“It would suggest you are having financial difficulty…,” Welner said.
“Yes, it would, Cletus,” Claudia agreed. “Try to think of it as an advertising expense.”
“…and had to move into the guest house. That would almost certainly cause you business problems, Cletus.”
“He’s right, Cletus,” Claudia said.
And you really don’t want Juan Domingo Perón out of there, either.”
“The hell I don’t.”
“And I was right on the verge of saying, ‘You’re learning, Cletus’ when I heard you talking so nicely to Tío Juan on the phone just now.”
“What did Juan Domingo want?” Claudia asked.
“He wants Clete to go to the German reception tonight,” Welner said. “Are you going?”
“I don’t think I’m up to that,” Claudia said.
“And he’s coming here for lunch,” Welner said.
“Are you going, Cletus?” Claudia asked.
He nodded.
Their eyes met for a moment, and she looked as if she was going to say something but decided against it.
“There is something of yours I would be willing to buy,” Claudia said. It was an obvious change of subject.
“Really?”
“Your radio station. Radio Belgrano.”
“Why would you want to buy that?”
“Because I think there is a lot of money to be made in broadcasting.”
“If that’s so, why should I sell it? I mean, I have all these advertising expenses, you know.”
“I’m serious about this, Cletus,” she said. “If you want to sell it, I’d like to buy it.”

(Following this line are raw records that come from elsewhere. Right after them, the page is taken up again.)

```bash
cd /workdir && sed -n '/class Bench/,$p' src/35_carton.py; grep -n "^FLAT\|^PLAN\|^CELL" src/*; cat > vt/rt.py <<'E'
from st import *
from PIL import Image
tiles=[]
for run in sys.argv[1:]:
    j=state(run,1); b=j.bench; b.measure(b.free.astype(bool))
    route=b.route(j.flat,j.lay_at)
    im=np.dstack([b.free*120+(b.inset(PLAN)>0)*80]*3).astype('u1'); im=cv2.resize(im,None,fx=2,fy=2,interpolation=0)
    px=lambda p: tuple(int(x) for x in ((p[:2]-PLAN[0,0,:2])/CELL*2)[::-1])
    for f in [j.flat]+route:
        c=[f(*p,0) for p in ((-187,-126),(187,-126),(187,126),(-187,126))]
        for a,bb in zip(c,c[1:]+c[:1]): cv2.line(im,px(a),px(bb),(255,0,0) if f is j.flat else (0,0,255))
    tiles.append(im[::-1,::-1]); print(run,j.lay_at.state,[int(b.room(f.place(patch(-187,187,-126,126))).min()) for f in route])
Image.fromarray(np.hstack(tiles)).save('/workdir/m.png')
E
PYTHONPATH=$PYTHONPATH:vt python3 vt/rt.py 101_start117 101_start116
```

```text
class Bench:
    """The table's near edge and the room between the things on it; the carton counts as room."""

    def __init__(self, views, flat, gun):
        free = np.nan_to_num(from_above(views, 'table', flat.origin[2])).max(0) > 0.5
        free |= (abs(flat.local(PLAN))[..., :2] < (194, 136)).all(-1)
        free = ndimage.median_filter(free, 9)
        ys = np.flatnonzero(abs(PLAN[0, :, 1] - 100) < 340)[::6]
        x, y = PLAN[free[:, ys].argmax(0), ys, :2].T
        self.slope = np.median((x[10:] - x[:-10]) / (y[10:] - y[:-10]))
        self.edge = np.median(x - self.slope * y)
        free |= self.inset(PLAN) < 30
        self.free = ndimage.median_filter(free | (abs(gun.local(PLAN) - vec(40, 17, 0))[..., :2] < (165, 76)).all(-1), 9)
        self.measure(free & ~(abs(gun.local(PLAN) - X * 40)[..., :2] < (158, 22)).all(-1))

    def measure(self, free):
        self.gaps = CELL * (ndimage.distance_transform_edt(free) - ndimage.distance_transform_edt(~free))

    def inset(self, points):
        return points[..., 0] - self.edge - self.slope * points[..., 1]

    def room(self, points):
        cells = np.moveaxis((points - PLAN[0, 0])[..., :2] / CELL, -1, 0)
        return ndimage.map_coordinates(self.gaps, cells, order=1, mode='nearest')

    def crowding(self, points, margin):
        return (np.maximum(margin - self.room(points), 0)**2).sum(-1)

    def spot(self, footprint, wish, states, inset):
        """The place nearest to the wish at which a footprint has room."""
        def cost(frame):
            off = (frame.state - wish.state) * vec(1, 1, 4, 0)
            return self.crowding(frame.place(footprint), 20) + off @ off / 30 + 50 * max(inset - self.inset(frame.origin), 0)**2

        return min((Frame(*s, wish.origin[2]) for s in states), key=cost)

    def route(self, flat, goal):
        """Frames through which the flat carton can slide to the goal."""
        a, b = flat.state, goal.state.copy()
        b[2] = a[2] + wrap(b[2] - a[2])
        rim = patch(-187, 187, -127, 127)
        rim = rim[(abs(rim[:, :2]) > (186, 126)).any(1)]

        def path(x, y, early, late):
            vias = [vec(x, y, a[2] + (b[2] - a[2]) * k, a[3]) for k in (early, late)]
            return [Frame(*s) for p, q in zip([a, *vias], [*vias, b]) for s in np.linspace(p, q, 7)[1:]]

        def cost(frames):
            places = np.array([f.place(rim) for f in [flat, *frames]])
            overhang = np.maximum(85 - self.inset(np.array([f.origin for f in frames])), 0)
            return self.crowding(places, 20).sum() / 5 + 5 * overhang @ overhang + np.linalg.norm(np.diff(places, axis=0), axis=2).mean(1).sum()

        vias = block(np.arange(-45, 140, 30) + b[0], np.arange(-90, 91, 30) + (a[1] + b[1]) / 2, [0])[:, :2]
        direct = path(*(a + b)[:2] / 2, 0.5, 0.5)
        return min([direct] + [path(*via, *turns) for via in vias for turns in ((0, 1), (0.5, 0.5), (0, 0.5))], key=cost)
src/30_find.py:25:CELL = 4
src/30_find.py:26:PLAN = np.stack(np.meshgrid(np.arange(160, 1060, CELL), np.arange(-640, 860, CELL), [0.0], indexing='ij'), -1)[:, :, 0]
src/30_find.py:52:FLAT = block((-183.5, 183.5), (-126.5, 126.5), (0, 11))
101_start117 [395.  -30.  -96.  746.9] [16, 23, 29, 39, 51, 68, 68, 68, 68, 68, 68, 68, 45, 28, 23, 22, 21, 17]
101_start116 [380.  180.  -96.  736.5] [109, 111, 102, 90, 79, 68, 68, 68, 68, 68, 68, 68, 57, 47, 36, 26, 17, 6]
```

“If you want it, it’s yours,” he said.
“I don’t want it that way,” she said. “Don’t toss me a bone, Cletus!”
“Excuse me?”
“Have it appraised. Find out what it’s worth, then make an offer,” she said. “Your father and I did a lot of business together, but that’s what it was, business. I don’t want you doing me any favors.”
“Claudia…” Welner came to his defense. “There’s no reason to take offense.”
“OK, Claudia,” Clete said. “To hell with you. It’s not for sale. I’ve never even seen it. Or, for that matter, heard it.”
“God,” she said. “He’s as hard to deal with as his father.”
“I accept that as a compliment,” Clete said.
“Poor Dorotéa’s going to have her hands full with you!”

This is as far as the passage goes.